Montevideo es la capital de una nación que tiene y conserva sus raíces en Europa (especialmente en Francia). Su sólida cultura y su proyección hacia allí apuntan. Los pocos aborígenes que poblaban la “Banda oriental” (como se llamaba a ese territorio situado en la costa oriental del Río Uruguay), fueron cruelmente diezmados, y con ellos desaparecieron también las pocas raíces amerindias de esa tierra. Uruguay es considerado como “la Suiza latinoamericana”, por sus connotaciones de larga tradición democrática, con un fuerte sentido de las instituciones, y por la participación y compromiso cívico de su pueblo. Su clima, templado y agradable, trasluce el carácter amable de su gente. Y a su ciudad principal, que sabe conservar su tradición y su patrimonio, me gusta llamarla “Montevideo de sabores antiguos” (pág. 10).

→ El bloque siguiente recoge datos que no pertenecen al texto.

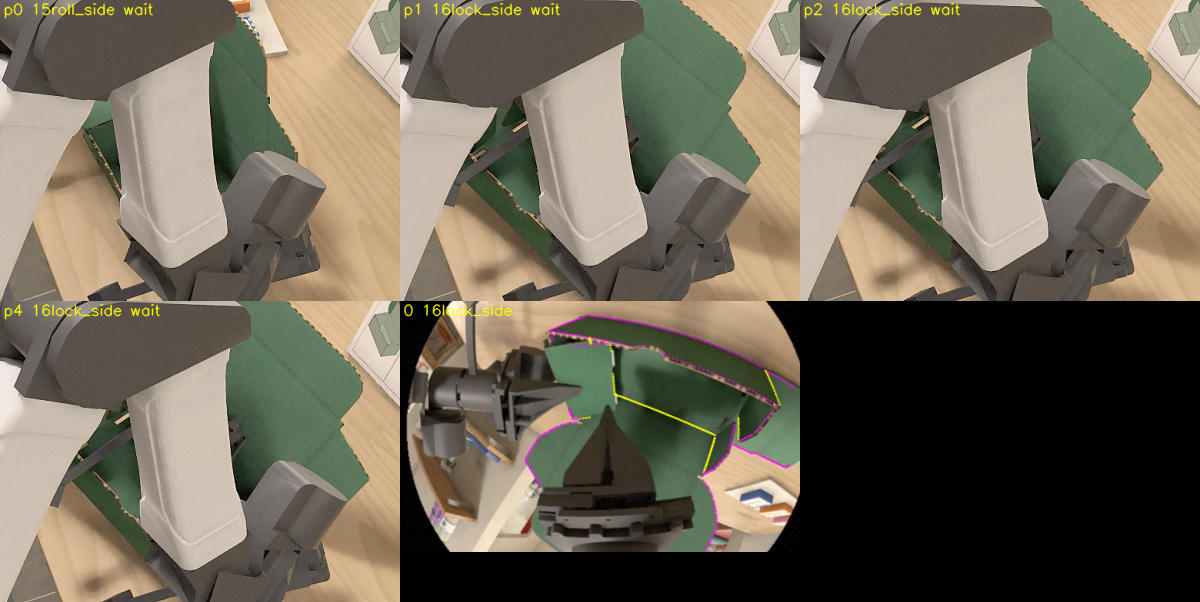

Asunción es, en cambio, capital de un típico país sudamericano en búsqueda de su identidad mestiza y de su destino en el concierto de las naciones. Conserva sus fuertes raíces aborígenes, evidenciadas por los dos idiomas oficiales: el castellano y el guaraní. En el interior del país se habla sólo el segundo y se comprende, apenas, el primero. La exuberante vegetación subtropical, es también expresión de la bondad y generosidad de su gente. La conocí y la dejé florecida, por eso lo de “Asunción en flor” (pág. 16).
Dos ciudades y dos países bien diferentes, como lo son el día y la noche. Dos capitales dignas de ser visitadas. Te invito, en estas páginas, a que las conozcas conmigo. ¡Que las disfrutes!